You are viewing a single comment's thread from:

RE: Tron and Steemit Join Forces

in #steemit5 years ago

If the largest continues to persist in its vision of kneecapping us so we don't change the world, we can just pack it in.

We've gone from stinc to stunc, in that case.
JS bought his stake, let's hope he is onboard with the rest of us, and not here to string us further along.

Won't this change slow any one account from voting in 17 witnesses?
Thereby increasing the stake needed to rule the chain?

How complicated is the coding change?
If trivial, any hope of getting it in the next fork?

Sort:  

It doesn't literally do that. Given the numbers, if you assume (probably incorrectly) that a Tron/Steemit bloc would have no other support, then it probably couldn't vote in 17 witnesses, and certainly would have a harder time doing so. But with even some additional support (which IMO is likely given marketing/campaigning/etc.), they could probably still do it. Pretty damn hard to come up with voting rules that block stake that is 50% larger than entire rest of the voting population. This isn't just trying to block a tiny majority (say 51%), it is trying to block a very significant supermajority.

In doing so you inevitably weaken the chain against smaller-stake attackers. Still, the compromise may be worth it.

I doubt it is that complicated, and it could be possibly be done.

Hmm,...I agree that stake will find friends willing to sell out.
We are playing crapitalism, after all, and easy money is the sweetest.

Am I wrong thinking that voting full sp on 30 witnesses is alot more than voting full sp divided by up to 30 witnesses?

Rather than voting 1m sp 30x, each vote is reduced by concurrent votes on more than one, 1m sp on one, 500k on two, 333k on three, etc.

I fail to see how this would empower small accounts in any attacks.

Currently in order to vote in any witnesses small stake has to overcome the full weight of all stake voting for the 20+ witnesses acceptable to the majority stake, so something like >50%.

If votes have to be split up then in a minority attack situation, the majority splits its votes across 20+ "good guys" and the minority need only achieve 1/20 (5%) of the majority voting power to vote in one malicious "bad guy" witness (not necessarily all that bad, but strictly speaking undesirable) and 7/21 (33%) to vote in enough to break BFT.

It might be good to resplit the governance and block production roles as was the case in Bitshares, each with slightly different rules. The governance roles might favor broader consensus while the block production roles favor tighter chain security. But I haven't thought this through sufficiently; it could open up other attacks or undesirable outcomes.

There are probably other undesirable effects to different voting systems apart from security too. If voting for another witness splits your votes then up-and-coming witnesses will have a much harder time getting votes at all Most voters will choose to either support one of the top 20 or maybe 21 or 22 trying to push them in. "Wasting votes" on #56 won't happen.

Hmm, can one bad witness harm the chain?
I see what you mean about that concentrating votes on very many fewer witnesses.

Looks like we just need JS to work with us rather than against us.

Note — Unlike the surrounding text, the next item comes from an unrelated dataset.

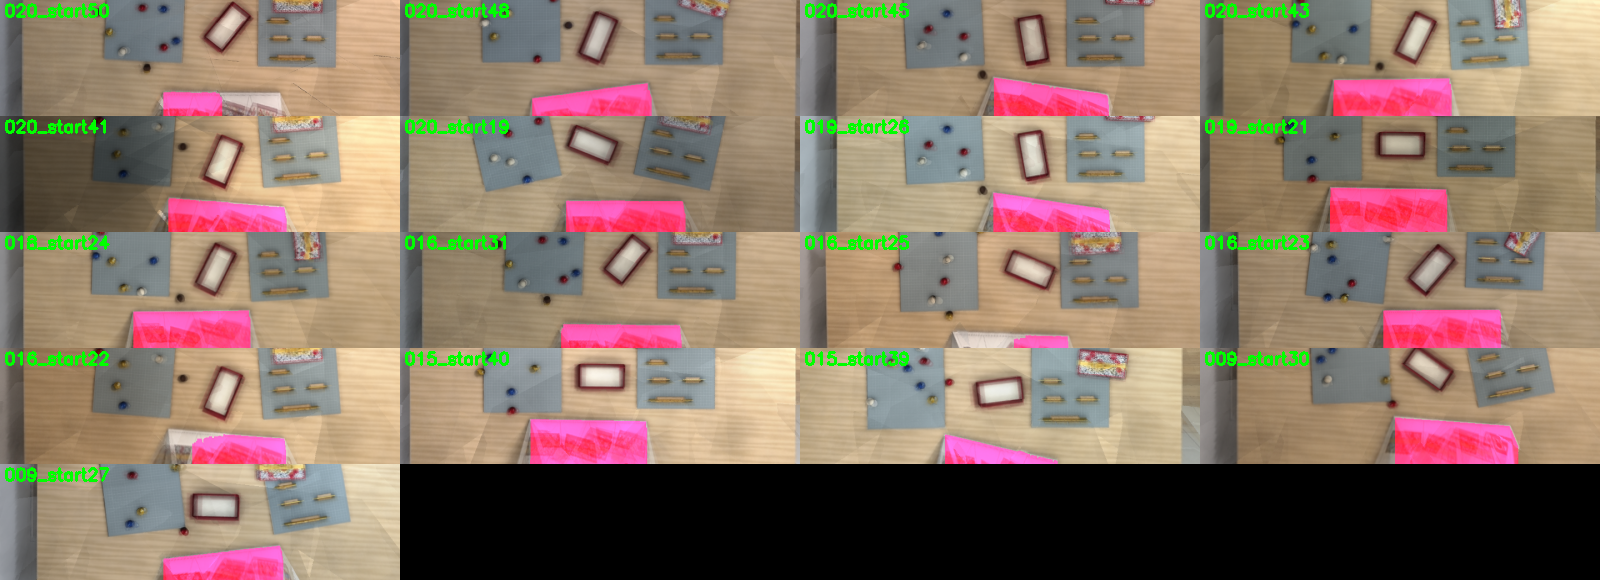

What do you see as a priority to improve about the chain?
What we have seems to be working as well as can be expected.
When do we go into coast mode on economics?

Clearly the harm that can be caused by one witness is small, even negligible (a bit of chain instability, a potentially-harmful but generally-overruled vote on hard forks, etc.). But what about two witnesses? Three? Four? Where do you draw the line?

Clearly at every increment (starting with zero) where more and more witnesses can be installed with less stake, the chain is less secure.

Yeah, I see that, but would think the community would catch on and gang tackle them.
How do you feel about down votes for witnesses and dead man switches on votes?

Downvotes may have some merit, I haven't thought enough about it. On the surface I like downvotes as being somewhat less prone to vote buying, self-voting, etc. We see that clearly with vote payouts and some of the same issues apply to witnesses. That being said, overall there are various angles that all need to be considered in evaluating a voting system (fairness, representation, abuse- and corruption-resistance, security, etc.) and it isn't a trivial effort.

If by dead man switches you mean some sort of vote expiration/decay, then I agree with it, though the devil is in the details. IMO the most clearly supportable version would have votes from completely idle accounts decay or just removed after some period of time, say two years. Other versions are plausible too, but the tradeoffs are less clear.

dead man switches on votes?

You might be interested to know, Golos(Steem fork) has implemented the automatically started power down for accounts which did not used the active key for 6 month.